More than 100 Minnesota teens are having their cake and eating it, too, this week. Members of Catalyst -- a new group of teens dedicated to adding youth voices to public health debates around tobacco issues -- wrap up a three-day youth leadership summit at the University of Minnesota, Friday, August 17 with a march and rally at the Capitol. After intensive training and team building, they will march to the Capitol to thank lawmakers for bringing an end to secondhand smoke in the workplace.

Beginning October 1, Minnesota's bars, restaurants and a host of other workplaces that have previously been exempt from the state's Clean Indoor Air Act, will become smoke-free; teens are excited for the future.

"This past year every dollar I earned came as a mixed blessing," says Nikki Bunnell. "My waitressing job puts me in direct contact with secondhand smoke during my weekend shifts. Even though I don't have the right to vote, I wanted our Minnesota's representatives and senators to know how thankful I am for giving me a healthier future."

Like thousands of adults in the Minnesota workplace, the burgeoning youth of Minnesota have been forced to balance the need for a job with the increased health risks associated with working in an environment filled with the dangers from secondhand smoke. According to data provided by the Center for Disease Control, nonsmokers who are exposed to secondhand smoke at home or work increase their heart disease risk by 25-30 percent and their lung cancer risk by 20-30 percent(1).

Teen leaders from across Minnesota presented state legislators with a giant cake to show their gratitude. "At Catalyst we are about empowering youth to make a difference in the fight against big tobacco," says Andy Berndt, Project Director of Catalyst. "Our youth wanted a way to show their thanks and support for the courage and hard work that went into passing the Freedom To Breathe Act. More importantly the teens want to show their passion for the work that lies ahead."

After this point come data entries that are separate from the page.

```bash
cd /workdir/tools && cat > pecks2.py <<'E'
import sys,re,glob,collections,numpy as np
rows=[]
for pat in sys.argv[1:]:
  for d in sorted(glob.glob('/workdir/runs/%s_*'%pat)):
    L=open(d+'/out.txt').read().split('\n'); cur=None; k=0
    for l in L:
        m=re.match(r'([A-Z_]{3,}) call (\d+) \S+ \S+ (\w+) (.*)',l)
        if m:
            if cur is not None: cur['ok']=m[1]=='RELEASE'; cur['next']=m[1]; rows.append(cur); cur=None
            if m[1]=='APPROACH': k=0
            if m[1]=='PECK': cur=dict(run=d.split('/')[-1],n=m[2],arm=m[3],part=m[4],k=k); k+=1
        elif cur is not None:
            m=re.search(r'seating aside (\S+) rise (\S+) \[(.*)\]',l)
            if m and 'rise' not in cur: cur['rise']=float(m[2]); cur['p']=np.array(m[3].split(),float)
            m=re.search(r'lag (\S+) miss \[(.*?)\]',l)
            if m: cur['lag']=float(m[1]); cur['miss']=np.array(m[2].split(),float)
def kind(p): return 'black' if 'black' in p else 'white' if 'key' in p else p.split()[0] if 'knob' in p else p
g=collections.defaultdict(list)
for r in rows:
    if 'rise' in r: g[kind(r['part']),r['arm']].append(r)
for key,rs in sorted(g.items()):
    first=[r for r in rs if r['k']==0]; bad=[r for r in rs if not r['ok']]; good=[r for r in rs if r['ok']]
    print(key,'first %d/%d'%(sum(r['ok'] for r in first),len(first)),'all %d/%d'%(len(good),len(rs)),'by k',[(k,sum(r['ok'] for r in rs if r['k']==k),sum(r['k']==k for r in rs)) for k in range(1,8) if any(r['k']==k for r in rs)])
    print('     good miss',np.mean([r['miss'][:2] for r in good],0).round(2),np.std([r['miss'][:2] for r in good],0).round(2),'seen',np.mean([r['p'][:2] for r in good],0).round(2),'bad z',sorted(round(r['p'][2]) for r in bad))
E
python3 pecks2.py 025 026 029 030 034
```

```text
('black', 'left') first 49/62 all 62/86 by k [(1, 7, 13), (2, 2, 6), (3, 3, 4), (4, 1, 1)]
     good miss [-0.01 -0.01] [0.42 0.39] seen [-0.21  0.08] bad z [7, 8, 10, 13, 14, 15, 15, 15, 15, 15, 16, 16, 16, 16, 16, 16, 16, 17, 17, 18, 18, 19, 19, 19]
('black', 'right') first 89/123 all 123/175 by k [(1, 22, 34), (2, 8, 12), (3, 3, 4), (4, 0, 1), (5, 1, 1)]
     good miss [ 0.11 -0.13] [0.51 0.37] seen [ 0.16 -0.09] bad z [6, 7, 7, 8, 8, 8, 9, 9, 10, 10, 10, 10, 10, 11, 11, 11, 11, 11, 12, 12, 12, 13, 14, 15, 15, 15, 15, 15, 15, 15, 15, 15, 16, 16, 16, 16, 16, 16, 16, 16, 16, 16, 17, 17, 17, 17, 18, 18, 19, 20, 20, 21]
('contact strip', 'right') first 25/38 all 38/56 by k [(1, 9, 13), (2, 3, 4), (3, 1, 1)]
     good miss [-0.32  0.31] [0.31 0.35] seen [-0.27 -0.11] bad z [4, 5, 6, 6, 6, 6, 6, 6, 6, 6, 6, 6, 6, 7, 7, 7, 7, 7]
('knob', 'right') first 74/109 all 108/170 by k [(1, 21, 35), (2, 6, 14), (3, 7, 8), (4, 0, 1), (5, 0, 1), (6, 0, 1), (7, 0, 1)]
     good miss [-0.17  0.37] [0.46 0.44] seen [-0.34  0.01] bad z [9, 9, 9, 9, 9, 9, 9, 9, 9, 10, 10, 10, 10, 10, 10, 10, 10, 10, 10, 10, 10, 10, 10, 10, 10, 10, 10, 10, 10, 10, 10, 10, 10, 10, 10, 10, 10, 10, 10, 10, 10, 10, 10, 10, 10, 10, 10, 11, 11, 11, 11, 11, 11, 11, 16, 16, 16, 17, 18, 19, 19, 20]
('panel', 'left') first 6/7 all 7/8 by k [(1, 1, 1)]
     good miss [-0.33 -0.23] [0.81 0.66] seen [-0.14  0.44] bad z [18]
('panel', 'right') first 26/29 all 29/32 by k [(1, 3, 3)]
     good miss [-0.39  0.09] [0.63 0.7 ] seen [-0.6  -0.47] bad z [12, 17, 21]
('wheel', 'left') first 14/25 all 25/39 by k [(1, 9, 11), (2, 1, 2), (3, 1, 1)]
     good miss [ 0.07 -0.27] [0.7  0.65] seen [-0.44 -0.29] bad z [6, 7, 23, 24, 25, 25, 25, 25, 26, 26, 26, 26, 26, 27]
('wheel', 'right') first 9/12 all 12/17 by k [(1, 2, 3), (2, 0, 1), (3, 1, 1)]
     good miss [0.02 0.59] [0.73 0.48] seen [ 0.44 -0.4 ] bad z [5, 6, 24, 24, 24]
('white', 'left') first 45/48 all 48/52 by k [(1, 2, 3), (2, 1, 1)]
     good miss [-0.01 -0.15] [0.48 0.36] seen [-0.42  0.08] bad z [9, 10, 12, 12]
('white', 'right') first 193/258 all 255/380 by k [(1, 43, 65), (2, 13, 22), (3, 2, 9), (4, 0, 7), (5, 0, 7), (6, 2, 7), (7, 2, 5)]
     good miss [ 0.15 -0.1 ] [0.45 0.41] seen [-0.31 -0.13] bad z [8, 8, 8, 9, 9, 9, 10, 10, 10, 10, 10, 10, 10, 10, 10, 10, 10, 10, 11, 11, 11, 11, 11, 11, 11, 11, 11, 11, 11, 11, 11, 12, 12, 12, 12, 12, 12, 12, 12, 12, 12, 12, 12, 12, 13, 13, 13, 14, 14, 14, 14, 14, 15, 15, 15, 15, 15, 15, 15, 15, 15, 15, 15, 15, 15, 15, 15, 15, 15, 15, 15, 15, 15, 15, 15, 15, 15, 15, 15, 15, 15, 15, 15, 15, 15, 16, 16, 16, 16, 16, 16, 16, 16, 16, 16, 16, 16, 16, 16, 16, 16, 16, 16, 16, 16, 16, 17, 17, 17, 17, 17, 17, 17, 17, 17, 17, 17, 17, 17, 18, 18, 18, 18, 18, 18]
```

Catalyst is a statewide youth mobilization program, which is supported by Blue Cross and Blue Shield of Minnesota as part of Prevention Minnesota, Blue Cross' long-term health improvement initiative funded by tobacco settlement dollars to tackle the root causes of preventable heart disease and cancer. Catalyst is open to all high school students across the state and will focus on helping youth develop leadership, advocacy and communications skills to create change at the community level and beyond.

The celebratory march begins in Rice Park in downtown St. Paul at 11 a.m. and ends at the Capitol. Speakers at the rally include legislative authors of the bill: Senator Kathy Sheran, Representative Thomas Huntley and Representative Dan Severson.

(1) U.S. Department of Health and Human Services. The Health Consequences of Involuntary Exposure to Tobacco Smoke: A Report of the Surgeon General. Atlanta, Georgia: U.S. Department of Health and Human Services, Centers for Disease Control and Prevention, Coordinating Center for Health Promotion, National Center for Chronic Disease Prevention and Health Promotion, Office on Smoking and Health, 2006 [cited 2006 Sep 27]. Available from: surgeongeneral/library/secondhandsmoke/report.